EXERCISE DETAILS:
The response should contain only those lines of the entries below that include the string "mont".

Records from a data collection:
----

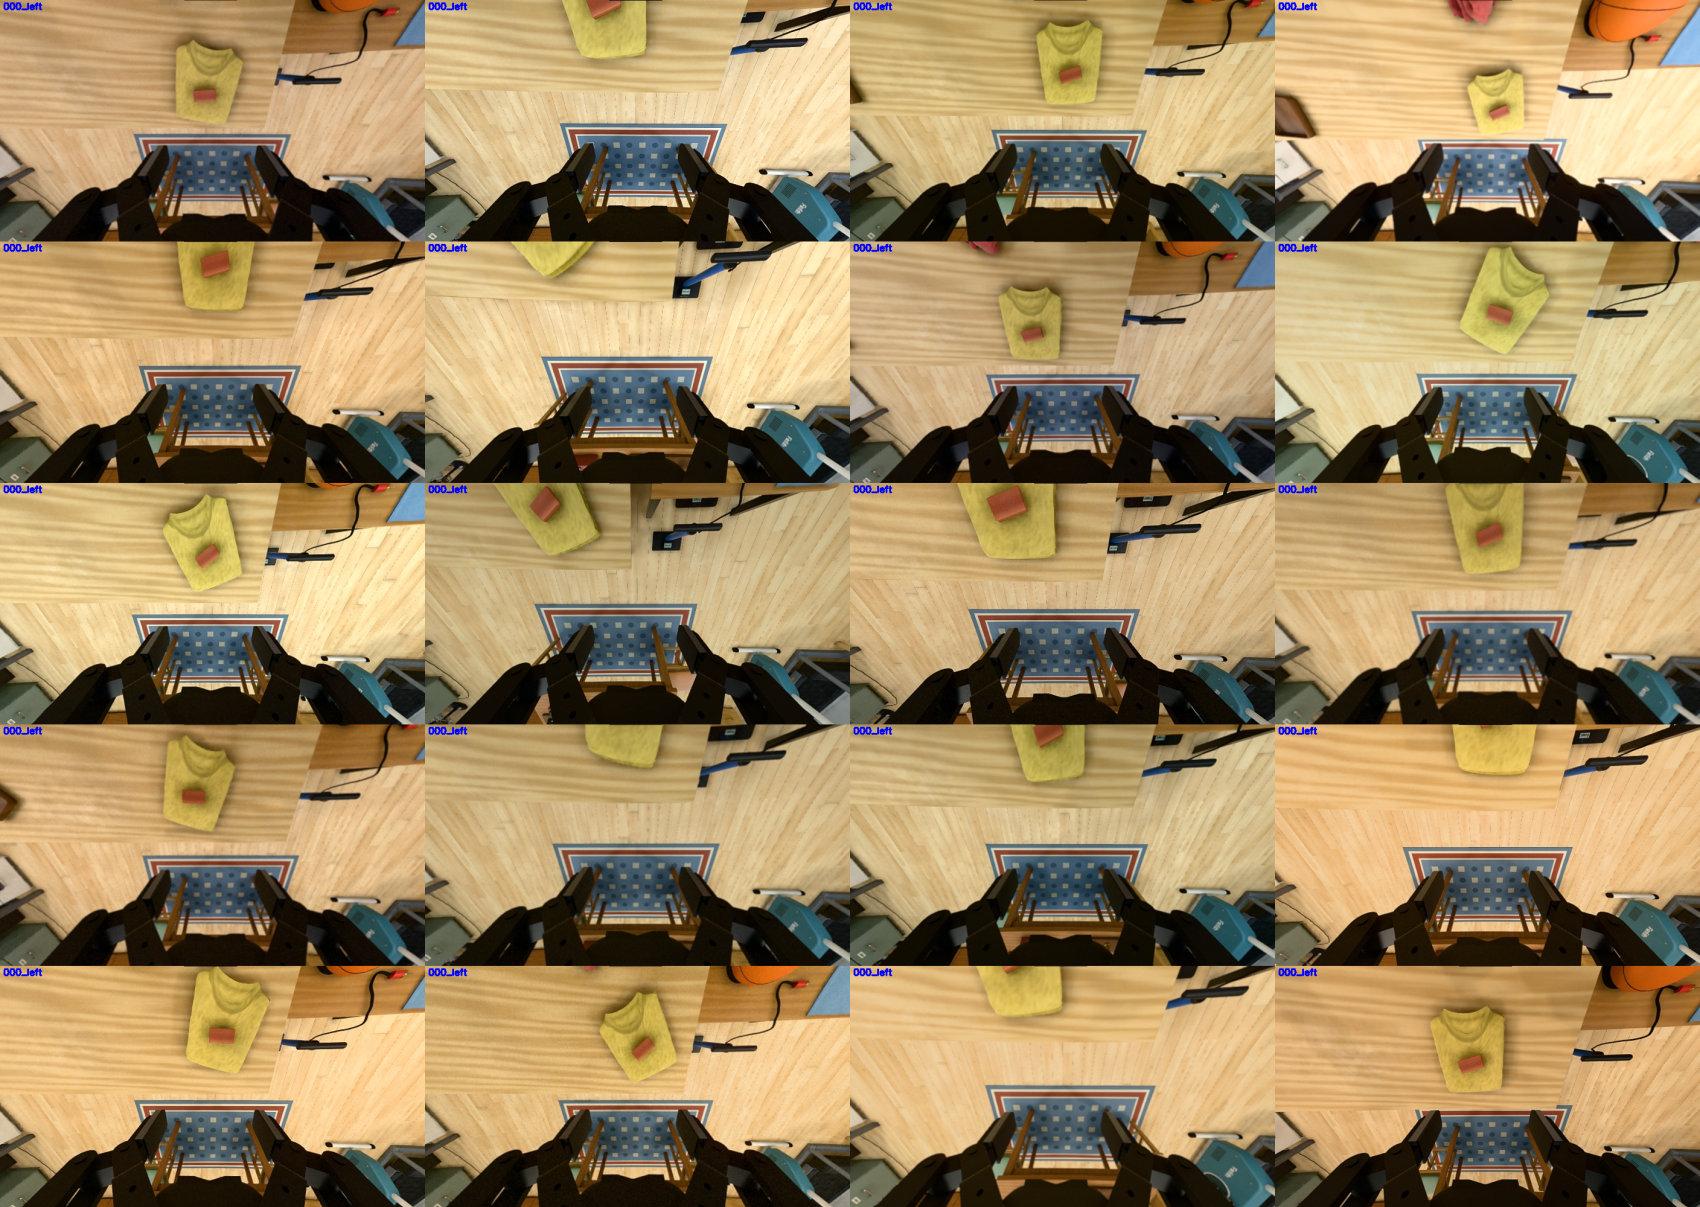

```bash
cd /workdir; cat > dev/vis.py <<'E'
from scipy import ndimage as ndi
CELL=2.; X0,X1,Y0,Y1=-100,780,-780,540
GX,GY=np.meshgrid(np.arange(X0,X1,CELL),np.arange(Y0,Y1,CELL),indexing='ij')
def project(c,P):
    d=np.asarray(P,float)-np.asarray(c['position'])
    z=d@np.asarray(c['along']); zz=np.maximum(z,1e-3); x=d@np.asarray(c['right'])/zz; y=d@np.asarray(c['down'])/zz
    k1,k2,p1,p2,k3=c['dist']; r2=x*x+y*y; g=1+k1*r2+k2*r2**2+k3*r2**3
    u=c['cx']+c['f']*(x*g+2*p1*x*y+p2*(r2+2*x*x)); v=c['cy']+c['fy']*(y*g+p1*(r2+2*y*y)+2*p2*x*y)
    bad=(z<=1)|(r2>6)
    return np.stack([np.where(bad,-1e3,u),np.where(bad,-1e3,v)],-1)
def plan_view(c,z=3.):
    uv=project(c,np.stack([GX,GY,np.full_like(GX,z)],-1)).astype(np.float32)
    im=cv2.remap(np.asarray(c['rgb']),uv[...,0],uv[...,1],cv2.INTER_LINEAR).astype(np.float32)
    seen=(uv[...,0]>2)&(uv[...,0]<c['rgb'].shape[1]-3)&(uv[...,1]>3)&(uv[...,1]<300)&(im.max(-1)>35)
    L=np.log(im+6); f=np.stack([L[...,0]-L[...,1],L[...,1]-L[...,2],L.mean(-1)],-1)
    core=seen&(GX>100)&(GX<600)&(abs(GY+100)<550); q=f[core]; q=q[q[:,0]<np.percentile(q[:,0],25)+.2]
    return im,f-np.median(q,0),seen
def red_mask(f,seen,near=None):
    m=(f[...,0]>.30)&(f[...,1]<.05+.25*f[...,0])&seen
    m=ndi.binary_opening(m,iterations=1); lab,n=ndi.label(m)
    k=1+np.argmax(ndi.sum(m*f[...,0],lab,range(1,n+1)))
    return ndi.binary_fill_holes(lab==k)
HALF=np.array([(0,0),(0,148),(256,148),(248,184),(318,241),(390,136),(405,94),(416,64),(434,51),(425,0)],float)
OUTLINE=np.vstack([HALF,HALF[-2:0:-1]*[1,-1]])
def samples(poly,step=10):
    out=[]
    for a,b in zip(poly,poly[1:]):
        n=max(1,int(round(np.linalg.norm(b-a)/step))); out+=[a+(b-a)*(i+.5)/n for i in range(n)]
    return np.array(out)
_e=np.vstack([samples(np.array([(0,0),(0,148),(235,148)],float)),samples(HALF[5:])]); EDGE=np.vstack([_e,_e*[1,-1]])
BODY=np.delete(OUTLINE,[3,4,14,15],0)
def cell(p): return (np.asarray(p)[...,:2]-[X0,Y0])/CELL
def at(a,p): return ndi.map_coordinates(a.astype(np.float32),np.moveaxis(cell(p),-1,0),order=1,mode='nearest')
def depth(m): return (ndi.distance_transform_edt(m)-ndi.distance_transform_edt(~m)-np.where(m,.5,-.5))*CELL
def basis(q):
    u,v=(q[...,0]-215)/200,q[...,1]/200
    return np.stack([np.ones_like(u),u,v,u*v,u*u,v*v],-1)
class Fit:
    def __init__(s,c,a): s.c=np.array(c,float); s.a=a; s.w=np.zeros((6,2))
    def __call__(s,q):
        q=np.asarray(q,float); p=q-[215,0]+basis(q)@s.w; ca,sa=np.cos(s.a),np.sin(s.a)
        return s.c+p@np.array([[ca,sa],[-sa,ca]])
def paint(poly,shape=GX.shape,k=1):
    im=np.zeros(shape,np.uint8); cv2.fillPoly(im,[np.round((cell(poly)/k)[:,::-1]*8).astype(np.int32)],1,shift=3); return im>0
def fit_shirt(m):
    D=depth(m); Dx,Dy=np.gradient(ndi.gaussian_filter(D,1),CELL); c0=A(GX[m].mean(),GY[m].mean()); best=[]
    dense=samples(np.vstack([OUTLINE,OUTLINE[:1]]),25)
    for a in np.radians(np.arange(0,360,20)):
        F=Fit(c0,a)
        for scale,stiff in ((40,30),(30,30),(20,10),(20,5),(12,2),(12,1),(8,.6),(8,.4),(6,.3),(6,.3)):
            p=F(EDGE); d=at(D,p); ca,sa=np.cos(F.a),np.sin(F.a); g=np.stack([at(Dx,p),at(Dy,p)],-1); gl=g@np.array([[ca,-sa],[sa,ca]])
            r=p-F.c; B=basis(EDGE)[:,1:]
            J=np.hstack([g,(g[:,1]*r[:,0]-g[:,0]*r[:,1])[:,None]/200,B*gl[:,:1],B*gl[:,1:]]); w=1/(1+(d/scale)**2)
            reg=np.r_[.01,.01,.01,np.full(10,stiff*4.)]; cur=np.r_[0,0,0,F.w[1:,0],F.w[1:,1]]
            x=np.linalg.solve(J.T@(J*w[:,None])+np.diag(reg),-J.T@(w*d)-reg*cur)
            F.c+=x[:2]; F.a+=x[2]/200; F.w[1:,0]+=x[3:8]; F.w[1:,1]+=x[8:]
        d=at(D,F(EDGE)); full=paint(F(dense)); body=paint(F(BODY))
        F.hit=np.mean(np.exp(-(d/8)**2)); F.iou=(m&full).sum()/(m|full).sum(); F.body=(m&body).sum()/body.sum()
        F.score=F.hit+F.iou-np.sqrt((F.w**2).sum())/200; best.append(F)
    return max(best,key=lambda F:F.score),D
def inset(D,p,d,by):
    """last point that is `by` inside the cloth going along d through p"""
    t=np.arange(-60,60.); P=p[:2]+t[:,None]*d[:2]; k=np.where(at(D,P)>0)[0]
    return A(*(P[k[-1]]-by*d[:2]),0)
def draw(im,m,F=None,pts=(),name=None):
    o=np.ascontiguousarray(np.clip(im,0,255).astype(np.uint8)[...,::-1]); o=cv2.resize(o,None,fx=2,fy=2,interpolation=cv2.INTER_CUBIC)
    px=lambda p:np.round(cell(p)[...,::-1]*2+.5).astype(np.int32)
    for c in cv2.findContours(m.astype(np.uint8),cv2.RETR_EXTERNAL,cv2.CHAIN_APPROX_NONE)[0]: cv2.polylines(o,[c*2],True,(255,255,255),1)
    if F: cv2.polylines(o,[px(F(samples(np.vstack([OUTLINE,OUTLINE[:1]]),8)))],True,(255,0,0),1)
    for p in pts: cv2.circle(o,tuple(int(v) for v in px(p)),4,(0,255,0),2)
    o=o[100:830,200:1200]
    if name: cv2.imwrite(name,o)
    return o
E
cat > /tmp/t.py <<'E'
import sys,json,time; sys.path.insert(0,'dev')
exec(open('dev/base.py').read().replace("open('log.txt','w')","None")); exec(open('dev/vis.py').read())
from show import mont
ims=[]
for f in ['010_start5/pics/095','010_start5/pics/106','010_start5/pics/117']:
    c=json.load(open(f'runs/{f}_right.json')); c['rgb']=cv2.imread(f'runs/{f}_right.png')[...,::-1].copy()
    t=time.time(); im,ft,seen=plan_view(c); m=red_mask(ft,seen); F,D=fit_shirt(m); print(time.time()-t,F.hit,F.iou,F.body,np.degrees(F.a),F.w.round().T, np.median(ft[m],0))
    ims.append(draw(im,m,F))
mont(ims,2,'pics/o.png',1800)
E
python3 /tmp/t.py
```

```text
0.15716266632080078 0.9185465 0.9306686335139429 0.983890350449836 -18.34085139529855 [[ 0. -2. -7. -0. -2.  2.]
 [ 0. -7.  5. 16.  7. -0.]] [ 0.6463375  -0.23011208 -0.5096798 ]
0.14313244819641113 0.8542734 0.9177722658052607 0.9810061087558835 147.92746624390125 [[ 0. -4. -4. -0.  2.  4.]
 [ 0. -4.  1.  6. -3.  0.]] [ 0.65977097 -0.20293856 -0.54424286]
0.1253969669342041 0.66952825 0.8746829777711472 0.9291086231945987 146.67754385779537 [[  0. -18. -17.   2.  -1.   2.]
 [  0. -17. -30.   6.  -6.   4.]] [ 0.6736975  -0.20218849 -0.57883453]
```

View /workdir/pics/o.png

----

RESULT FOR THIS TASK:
from show import mont
mont(ims,2,'pics/o.png',1800)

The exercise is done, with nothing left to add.